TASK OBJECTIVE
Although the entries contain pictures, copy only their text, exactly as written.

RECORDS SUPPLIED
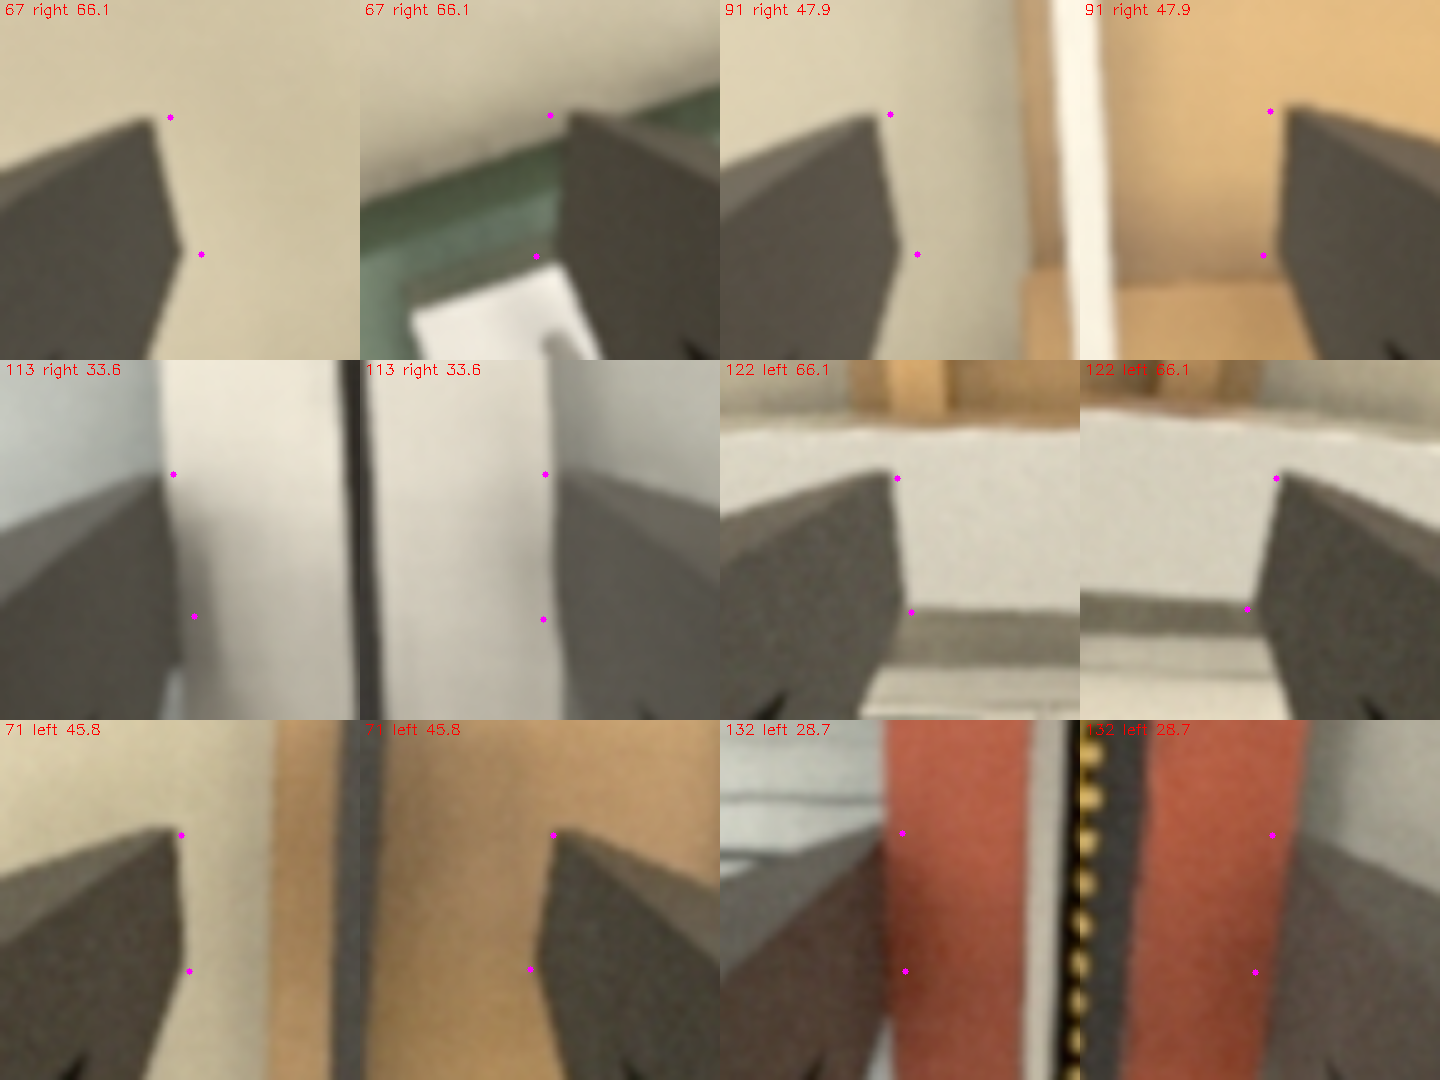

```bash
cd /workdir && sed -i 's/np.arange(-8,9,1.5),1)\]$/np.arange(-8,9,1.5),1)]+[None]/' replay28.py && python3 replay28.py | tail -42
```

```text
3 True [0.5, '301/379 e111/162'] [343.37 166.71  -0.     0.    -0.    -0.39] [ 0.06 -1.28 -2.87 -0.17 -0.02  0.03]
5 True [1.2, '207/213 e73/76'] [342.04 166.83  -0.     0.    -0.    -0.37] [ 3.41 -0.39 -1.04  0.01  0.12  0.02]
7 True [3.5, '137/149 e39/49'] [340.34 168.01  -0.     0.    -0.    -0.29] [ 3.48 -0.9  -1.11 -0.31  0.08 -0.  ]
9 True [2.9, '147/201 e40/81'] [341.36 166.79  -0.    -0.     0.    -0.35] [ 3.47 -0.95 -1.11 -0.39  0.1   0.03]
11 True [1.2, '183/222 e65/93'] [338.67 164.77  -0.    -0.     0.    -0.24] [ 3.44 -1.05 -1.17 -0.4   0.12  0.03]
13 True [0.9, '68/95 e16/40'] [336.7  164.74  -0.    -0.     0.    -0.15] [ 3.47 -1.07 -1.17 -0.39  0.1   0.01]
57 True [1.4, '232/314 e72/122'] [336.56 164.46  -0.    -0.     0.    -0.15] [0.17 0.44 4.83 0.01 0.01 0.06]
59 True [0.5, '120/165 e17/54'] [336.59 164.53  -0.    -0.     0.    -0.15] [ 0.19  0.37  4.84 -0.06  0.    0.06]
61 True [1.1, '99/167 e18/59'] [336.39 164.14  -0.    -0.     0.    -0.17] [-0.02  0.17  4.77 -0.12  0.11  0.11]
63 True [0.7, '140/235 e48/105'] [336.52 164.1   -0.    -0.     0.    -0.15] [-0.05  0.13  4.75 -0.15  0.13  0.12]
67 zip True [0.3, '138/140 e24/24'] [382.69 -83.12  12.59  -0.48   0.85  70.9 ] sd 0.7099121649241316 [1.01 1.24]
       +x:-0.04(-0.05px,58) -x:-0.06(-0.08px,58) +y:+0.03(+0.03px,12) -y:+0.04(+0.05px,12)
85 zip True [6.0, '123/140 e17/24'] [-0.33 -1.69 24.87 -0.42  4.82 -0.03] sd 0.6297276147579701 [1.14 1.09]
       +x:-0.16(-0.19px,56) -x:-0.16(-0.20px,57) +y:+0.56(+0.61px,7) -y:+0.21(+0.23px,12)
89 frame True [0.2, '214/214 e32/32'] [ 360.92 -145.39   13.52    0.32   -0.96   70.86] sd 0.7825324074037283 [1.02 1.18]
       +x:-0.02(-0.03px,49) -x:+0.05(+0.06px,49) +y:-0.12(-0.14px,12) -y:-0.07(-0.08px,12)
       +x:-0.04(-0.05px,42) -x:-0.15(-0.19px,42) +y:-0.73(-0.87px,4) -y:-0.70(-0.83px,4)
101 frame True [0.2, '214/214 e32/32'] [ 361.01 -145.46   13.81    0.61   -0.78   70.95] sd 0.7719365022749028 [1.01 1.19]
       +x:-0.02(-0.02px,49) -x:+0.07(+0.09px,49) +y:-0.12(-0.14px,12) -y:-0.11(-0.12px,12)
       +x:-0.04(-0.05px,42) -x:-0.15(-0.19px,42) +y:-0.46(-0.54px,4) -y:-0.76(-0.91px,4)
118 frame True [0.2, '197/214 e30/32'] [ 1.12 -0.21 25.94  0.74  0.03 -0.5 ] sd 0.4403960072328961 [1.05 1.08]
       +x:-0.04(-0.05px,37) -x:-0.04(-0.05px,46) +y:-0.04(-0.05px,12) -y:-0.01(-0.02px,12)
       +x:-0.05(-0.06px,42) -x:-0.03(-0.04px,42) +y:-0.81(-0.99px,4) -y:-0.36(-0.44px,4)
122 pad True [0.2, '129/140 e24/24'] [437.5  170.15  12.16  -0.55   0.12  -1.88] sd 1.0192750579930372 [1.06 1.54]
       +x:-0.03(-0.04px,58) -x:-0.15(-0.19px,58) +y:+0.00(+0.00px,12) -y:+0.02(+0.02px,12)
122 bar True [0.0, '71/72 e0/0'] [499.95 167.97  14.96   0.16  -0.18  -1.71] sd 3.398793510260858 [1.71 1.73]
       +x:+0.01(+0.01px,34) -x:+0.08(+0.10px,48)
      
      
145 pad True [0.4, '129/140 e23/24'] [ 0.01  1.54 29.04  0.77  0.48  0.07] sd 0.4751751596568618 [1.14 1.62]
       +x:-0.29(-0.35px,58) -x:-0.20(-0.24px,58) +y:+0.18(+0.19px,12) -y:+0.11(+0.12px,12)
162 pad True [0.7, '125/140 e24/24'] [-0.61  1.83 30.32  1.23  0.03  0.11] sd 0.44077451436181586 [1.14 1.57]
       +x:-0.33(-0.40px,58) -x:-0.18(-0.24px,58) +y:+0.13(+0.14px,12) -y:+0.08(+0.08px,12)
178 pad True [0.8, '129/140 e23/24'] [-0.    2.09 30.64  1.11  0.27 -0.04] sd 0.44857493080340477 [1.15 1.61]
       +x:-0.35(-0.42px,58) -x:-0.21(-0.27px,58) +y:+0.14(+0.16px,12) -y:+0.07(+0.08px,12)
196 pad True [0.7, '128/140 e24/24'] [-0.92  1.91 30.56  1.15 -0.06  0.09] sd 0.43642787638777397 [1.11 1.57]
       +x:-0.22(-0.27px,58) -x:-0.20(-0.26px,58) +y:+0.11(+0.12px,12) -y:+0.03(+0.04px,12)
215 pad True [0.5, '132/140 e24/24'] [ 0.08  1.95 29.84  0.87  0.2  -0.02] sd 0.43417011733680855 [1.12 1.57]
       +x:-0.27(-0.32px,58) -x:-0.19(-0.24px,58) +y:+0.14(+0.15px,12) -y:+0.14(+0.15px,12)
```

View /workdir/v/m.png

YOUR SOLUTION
```bash
cd /workdir && sed -i 's/np.arange(-8,9,1.5),1)\]$/np.arange(-8,9,1.5),1)]+[None]/' replay28.py && python3 replay28.py | tail -42
```

```text
3 True [0.5, '301/379 e111/162'] [343.37 166.71  -0.     0.    -0.    -0.39] [ 0.06 -1.28 -2.87 -0.17 -0.02  0.03]
5 True [1.2, '207/213 e73/76'] [342.04 166.83  -0.     0.    -0.    -0.37] [ 3.41 -0.39 -1.04  0.01  0.12  0.02]
7 True [3.5, '137/149 e39/49'] [340.34 168.01  -0.     0.    -0.    -0.29] [ 3.48 -0.9  -1.11 -0.31  0.08 -0.  ]
9 True [2.9, '147/201 e40/81'] [341.36 166.79  -0.    -0.     0.    -0.35] [ 3.47 -0.95 -1.11 -0.39  0.1   0.03]
11 True [1.2, '183/222 e65/93'] [338.67 164.77  -0.    -0.     0.    -0.24] [ 3.44 -1.05 -1.17 -0.4   0.12  0.03]
13 True [0.9, '68/95 e16/40'] [336.7  164.74  -0.    -0.     0.    -0.15] [ 3.47 -1.07 -1.17 -0.39  0.1   0.01]
57 True [1.4, '232/314 e72/122'] [336.56 164.46  -0.    -0.     0.    -0.15] [0.17 0.44 4.83 0.01 0.01 0.06]
59 True [0.5, '120/165 e17/54'] [336.59 164.53  -0.    -0.     0.    -0.15] [ 0.19  0.37  4.84 -0.06  0.    0.06]
61 True [1.1, '99/167 e18/59'] [336.39 164.14  -0.    -0.     0.    -0.17] [-0.02  0.17  4.77 -0.12  0.11  0.11]
63 True [0.7, '140/235 e48/105'] [336.52 164.1   -0.    -0.     0.    -0.15] [-0.05  0.13  4.75 -0.15  0.13  0.12]
67 zip True [0.3, '138/140 e24/24'] [382.69 -83.12  12.59  -0.48   0.85  70.9 ] sd 0.7099121649241316 [1.01 1.24]
       +x:-0.04(-0.05px,58) -x:-0.06(-0.08px,58) +y:+0.03(+0.03px,12) -y:+0.04(+0.05px,12)
85 zip True [6.0, '123/140 e17/24'] [-0.33 -1.69 24.87 -0.42  4.82 -0.03] sd 0.6297276147579701 [1.14 1.09]
       +x:-0.16(-0.19px,56) -x:-0.16(-0.20px,57) +y:+0.56(+0.61px,7) -y:+0.21(+0.23px,12)
89 frame True [0.2, '214/214 e32/32'] [ 360.92 -145.39   13.52    0.32   -0.96   70.86] sd 0.7825324074037283 [1.02 1.18]
       +x:-0.02(-0.03px,49) -x:+0.05(+0.06px,49) +y:-0.12(-0.14px,12) -y:-0.07(-0.08px,12)
       +x:-0.04(-0.05px,42) -x:-0.15(-0.19px,42) +y:-0.73(-0.87px,4) -y:-0.70(-0.83px,4)
101 frame True [0.2, '214/214 e32/32'] [ 361.01 -145.46   13.81    0.61   -0.78   70.95] sd 0.7719365022749028 [1.01 1.19]
       +x:-0.02(-0.02px,49) -x:+0.07(+0.09px,49) +y:-0.12(-0.14px,12) -y:-0.11(-0.12px,12)
       +x:-0.04(-0.05px,42) -x:-0.15(-0.19px,42) +y:-0.46(-0.54px,4) -y:-0.76(-0.91px,4)
118 frame True [0.2, '197/214 e30/32'] [ 1.12 -0.21 25.94  0.74  0.03 -0.5 ] sd 0.4403960072328961 [1.05 1.08]
       +x:-0.04(-0.05px,37) -x:-0.04(-0.05px,46) +y:-0.04(-0.05px,12) -y:-0.01(-0.02px,12)
       +x:-0.05(-0.06px,42) -x:-0.03(-0.04px,42) +y:-0.81(-0.99px,4) -y:-0.36(-0.44px,4)
122 pad True [0.2, '129/140 e24/24'] [437.5  170.15  12.16  -0.55   0.12  -1.88] sd 1.0192750579930372 [1.06 1.54]
       +x:-0.03(-0.04px,58) -x:-0.15(-0.19px,58) +y:+0.00(+0.00px,12) -y:+0.02(+0.02px,12)
122 bar True [0.0, '71/72 e0/0'] [499.95 167.97  14.96   0.16  -0.18  -1.71] sd 3.398793510260858 [1.71 1.73]
       +x:+0.01(+0.01px,34) -x:+0.08(+0.10px,48)
      
      
145 pad True [0.4, '129/140 e23/24'] [ 0.01  1.54 29.04  0.77  0.48  0.07] sd 0.4751751596568618 [1.14 1.62]
       +x:-0.29(-0.35px,58) -x:-0.20(-0.24px,58) +y:+0.18(+0.19px,12) -y:+0.11(+0.12px,12)
162 pad True [0.7, '125/140 e24/24'] [-0.61  1.83 30.32  1.23  0.03  0.11] sd 0.44077451436181586 [1.14 1.57]
       +x:-0.33(-0.40px,58) -x:-0.18(-0.24px,58) +y:+0.13(+0.14px,12) -y:+0.08(+0.08px,12)
178 pad True [0.8, '129/140 e23/24'] [-0.    2.09 30.64  1.11  0.27 -0.04] sd 0.44857493080340477 [1.15 1.61]
       +x:-0.35(-0.42px,58) -x:-0.21(-0.27px,58) +y:+0.14(+0.16px,12) -y:+0.07(+0.08px,12)
196 pad True [0.7, '128/140 e24/24'] [-0.92  1.91 30.56  1.15 -0.06  0.09] sd 0.43642787638777397 [1.11 1.57]
       +x:-0.22(-0.27px,58) -x:-0.20(-0.26px,58) +y:+0.11(+0.12px,12) -y:+0.03(+0.04px,12)
215 pad True [0.5, '132/140 e24/24'] [ 0.08  1.95 29.84  0.87  0.2  -0.02] sd 0.43417011733680855 [1.12 1.57]
       +x:-0.27(-0.32px,58) -x:-0.19(-0.24px,58) +y:+0.14(+0.15px,12) -y:+0.14(+0.15px,12)
```

View /workdir/v/m.png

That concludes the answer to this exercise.